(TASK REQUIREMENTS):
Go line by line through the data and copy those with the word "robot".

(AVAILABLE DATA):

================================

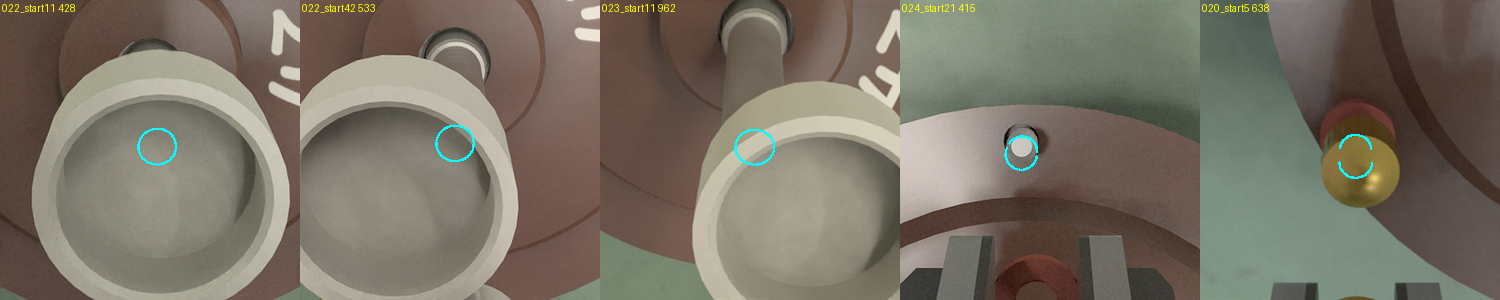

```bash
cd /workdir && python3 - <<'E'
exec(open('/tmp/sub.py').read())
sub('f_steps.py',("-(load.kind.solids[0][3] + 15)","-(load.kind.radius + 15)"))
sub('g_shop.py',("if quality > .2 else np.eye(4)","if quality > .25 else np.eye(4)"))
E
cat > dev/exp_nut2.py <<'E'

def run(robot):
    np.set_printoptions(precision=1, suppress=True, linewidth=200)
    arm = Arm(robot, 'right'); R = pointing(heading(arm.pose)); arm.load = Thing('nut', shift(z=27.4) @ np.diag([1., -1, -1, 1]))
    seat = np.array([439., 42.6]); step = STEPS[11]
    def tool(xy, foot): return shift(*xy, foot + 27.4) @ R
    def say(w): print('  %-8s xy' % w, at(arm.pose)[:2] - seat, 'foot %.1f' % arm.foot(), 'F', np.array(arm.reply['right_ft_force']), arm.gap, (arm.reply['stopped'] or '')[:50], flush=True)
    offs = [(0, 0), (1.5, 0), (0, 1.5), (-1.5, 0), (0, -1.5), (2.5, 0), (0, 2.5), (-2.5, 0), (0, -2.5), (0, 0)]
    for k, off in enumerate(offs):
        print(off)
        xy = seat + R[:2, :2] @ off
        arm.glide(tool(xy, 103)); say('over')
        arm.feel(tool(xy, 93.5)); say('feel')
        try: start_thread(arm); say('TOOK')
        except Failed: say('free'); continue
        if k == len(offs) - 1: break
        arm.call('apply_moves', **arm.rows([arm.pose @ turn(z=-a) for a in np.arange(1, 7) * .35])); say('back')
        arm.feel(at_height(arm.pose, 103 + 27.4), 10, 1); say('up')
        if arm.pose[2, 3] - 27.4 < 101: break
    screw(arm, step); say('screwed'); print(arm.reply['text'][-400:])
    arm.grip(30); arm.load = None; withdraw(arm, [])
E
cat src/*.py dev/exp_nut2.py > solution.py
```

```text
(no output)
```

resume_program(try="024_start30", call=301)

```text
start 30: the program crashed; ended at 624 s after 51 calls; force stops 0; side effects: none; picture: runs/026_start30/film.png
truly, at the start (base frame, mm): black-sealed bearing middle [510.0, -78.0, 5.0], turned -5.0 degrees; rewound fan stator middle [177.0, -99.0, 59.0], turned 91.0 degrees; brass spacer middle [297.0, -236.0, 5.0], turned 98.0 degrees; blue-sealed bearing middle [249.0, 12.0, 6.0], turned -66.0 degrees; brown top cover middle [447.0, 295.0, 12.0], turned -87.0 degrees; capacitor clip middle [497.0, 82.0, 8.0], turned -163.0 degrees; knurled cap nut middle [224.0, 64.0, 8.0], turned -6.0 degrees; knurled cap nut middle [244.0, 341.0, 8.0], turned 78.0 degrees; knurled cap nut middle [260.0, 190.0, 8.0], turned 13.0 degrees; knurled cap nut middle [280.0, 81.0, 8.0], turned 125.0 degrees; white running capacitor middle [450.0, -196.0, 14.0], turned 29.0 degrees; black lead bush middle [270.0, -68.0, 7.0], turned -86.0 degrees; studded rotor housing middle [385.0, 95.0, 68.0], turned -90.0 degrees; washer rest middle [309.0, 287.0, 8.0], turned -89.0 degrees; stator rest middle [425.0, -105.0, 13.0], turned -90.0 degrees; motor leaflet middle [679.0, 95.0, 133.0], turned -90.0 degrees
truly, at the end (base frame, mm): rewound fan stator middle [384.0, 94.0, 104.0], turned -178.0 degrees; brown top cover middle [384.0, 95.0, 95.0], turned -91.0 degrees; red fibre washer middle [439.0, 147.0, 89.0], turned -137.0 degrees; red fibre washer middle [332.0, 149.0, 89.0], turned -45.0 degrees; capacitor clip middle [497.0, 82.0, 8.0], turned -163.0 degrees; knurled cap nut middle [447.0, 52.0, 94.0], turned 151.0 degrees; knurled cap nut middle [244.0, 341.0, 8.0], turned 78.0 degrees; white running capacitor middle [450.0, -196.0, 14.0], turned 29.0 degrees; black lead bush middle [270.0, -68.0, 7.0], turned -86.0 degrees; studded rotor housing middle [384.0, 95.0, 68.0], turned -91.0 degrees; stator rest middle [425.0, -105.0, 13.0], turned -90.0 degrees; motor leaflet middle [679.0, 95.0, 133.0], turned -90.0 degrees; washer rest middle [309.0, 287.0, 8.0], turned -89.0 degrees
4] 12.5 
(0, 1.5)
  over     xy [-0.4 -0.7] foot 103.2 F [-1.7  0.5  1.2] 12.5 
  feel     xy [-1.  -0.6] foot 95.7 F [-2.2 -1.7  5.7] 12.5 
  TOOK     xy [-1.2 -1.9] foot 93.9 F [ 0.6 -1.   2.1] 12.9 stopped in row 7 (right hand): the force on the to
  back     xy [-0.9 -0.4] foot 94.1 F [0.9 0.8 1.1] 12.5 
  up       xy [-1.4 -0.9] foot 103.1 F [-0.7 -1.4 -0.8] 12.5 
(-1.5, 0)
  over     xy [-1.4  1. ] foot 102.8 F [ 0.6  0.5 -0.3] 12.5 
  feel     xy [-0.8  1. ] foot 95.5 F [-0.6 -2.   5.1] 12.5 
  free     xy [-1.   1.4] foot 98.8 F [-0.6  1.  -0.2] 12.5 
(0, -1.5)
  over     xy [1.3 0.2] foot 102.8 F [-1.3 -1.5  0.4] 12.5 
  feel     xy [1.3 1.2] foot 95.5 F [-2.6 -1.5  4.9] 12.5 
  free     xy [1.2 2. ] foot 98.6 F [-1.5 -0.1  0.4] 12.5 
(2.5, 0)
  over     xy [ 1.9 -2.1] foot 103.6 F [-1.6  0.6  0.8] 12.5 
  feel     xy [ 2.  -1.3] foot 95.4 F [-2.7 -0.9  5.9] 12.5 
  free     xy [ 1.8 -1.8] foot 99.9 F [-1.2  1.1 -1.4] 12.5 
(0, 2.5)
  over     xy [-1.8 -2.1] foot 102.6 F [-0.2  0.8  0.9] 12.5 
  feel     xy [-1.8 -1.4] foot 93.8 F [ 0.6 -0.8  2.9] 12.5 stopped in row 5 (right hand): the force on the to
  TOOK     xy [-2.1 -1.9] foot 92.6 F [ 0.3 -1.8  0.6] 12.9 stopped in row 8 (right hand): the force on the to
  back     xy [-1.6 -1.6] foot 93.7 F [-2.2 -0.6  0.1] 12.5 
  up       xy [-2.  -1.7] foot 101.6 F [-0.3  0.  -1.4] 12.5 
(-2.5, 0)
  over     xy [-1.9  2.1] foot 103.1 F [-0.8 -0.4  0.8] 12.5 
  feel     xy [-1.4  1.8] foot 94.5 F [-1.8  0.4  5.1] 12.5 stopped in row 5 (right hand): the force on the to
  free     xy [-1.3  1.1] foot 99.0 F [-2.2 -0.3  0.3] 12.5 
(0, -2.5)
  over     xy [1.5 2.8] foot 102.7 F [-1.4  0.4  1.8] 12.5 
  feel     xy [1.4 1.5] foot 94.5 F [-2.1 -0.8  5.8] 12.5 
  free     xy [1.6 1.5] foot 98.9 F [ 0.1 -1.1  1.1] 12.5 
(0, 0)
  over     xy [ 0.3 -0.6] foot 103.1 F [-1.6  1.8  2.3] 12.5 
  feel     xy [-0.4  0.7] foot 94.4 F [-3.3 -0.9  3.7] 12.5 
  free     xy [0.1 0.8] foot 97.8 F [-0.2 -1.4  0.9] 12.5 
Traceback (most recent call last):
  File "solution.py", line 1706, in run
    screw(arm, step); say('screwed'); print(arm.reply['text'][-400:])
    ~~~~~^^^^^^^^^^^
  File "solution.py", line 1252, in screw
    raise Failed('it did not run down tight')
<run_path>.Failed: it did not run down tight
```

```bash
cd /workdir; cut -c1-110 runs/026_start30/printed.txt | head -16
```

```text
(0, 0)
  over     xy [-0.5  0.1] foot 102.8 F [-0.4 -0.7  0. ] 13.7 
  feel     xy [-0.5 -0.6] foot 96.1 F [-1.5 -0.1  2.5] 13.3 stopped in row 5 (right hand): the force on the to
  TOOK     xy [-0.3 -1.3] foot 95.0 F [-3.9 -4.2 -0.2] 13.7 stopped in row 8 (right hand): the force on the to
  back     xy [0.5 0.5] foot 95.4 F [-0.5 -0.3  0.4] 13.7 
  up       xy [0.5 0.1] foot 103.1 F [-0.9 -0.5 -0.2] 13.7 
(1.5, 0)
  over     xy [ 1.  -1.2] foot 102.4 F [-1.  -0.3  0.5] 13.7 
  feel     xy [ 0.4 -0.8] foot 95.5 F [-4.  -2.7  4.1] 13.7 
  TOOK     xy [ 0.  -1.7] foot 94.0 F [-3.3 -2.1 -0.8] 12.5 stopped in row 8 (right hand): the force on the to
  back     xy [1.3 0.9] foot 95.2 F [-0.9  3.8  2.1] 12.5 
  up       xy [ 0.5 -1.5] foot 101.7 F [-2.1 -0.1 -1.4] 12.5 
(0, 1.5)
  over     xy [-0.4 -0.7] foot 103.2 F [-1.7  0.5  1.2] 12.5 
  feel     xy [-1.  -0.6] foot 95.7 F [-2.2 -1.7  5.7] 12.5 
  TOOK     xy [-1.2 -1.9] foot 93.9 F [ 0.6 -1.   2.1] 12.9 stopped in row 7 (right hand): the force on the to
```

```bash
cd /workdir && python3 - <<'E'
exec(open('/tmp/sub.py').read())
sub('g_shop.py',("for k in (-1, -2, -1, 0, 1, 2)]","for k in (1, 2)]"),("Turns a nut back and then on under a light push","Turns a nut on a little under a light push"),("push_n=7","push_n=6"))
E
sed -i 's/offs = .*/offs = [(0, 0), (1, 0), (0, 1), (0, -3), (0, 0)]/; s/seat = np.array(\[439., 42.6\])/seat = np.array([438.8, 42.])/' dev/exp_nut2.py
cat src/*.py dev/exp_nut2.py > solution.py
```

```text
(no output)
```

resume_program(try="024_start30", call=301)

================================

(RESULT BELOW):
def run(robot):
    arm = Arm(robot, 'right'); R = pointing(heading(arm.pose)); arm.load = Thing('nut', shift(z=27.4) @ np.diag([1., -1, -1, 1]))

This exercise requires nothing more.